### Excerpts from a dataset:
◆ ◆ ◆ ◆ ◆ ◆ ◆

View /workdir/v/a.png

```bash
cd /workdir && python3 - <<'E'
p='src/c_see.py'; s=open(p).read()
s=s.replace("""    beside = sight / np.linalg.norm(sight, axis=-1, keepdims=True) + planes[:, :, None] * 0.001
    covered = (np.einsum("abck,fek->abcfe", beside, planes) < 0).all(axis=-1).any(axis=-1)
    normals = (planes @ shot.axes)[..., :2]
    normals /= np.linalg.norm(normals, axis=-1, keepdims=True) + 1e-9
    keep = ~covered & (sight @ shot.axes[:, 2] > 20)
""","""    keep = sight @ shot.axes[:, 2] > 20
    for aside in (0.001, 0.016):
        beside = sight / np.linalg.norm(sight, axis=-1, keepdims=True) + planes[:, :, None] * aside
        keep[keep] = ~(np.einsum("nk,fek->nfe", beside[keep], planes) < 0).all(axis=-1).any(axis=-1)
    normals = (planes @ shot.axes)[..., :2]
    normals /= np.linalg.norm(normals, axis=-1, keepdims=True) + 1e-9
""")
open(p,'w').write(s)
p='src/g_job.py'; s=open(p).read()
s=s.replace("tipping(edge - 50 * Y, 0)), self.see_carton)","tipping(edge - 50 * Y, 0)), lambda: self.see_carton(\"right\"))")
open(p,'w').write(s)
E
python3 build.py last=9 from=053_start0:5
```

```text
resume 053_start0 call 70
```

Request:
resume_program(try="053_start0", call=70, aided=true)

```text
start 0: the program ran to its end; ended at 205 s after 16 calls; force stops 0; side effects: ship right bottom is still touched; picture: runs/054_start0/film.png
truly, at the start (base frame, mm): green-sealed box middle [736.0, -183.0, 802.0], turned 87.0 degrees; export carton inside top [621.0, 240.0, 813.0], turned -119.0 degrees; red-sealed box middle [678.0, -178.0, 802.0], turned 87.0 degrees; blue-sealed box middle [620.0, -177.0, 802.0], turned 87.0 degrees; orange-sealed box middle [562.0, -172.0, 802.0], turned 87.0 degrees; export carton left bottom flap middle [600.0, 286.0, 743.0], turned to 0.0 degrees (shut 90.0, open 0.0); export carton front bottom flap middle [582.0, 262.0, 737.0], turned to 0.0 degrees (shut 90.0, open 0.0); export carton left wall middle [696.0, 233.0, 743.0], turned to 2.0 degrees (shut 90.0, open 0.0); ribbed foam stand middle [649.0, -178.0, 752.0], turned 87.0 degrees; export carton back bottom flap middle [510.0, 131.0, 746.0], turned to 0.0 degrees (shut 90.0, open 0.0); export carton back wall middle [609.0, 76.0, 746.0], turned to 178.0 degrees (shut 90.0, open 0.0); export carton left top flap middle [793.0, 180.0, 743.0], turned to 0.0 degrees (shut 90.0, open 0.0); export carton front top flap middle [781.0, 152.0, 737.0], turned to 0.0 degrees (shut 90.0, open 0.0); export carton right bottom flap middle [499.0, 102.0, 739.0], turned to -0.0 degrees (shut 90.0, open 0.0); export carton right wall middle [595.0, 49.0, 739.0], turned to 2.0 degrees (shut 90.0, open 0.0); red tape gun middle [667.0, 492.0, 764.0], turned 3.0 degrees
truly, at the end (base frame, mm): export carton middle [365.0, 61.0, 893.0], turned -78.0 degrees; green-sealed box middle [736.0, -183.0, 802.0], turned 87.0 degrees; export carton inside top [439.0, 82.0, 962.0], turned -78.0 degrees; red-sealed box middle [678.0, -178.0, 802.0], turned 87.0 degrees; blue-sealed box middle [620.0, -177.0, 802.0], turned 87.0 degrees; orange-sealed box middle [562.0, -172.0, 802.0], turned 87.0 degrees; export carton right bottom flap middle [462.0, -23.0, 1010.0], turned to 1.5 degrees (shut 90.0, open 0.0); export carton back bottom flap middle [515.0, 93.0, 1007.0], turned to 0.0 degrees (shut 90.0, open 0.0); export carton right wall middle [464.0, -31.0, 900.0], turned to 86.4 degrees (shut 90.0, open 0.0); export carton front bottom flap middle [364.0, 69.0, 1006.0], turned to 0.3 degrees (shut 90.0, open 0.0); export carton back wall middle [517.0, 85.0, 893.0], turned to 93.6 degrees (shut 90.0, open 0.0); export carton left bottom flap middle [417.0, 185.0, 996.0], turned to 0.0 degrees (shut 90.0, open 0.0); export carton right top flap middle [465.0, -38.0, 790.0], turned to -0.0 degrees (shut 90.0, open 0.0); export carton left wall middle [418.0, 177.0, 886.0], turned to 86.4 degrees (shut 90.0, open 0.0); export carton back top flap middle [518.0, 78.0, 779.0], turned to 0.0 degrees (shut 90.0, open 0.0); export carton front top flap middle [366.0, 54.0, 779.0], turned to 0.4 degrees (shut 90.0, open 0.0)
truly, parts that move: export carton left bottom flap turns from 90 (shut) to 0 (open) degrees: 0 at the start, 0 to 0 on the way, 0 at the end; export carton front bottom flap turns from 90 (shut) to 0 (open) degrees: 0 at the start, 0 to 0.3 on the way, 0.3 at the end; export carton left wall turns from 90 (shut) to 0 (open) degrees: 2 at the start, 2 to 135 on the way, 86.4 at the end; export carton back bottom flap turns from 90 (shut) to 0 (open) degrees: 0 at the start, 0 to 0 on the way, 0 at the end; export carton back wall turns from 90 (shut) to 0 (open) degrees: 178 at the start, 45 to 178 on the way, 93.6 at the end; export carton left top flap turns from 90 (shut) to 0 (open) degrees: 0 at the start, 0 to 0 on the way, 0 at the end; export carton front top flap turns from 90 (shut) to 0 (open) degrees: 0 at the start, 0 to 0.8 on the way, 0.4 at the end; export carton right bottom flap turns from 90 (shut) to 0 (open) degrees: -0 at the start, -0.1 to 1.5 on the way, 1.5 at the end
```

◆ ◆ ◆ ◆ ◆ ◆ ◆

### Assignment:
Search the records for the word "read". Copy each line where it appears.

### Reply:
p='src/c_see.py'; s=open(p).read()
p='src/g_job.py'; s=open(p).read()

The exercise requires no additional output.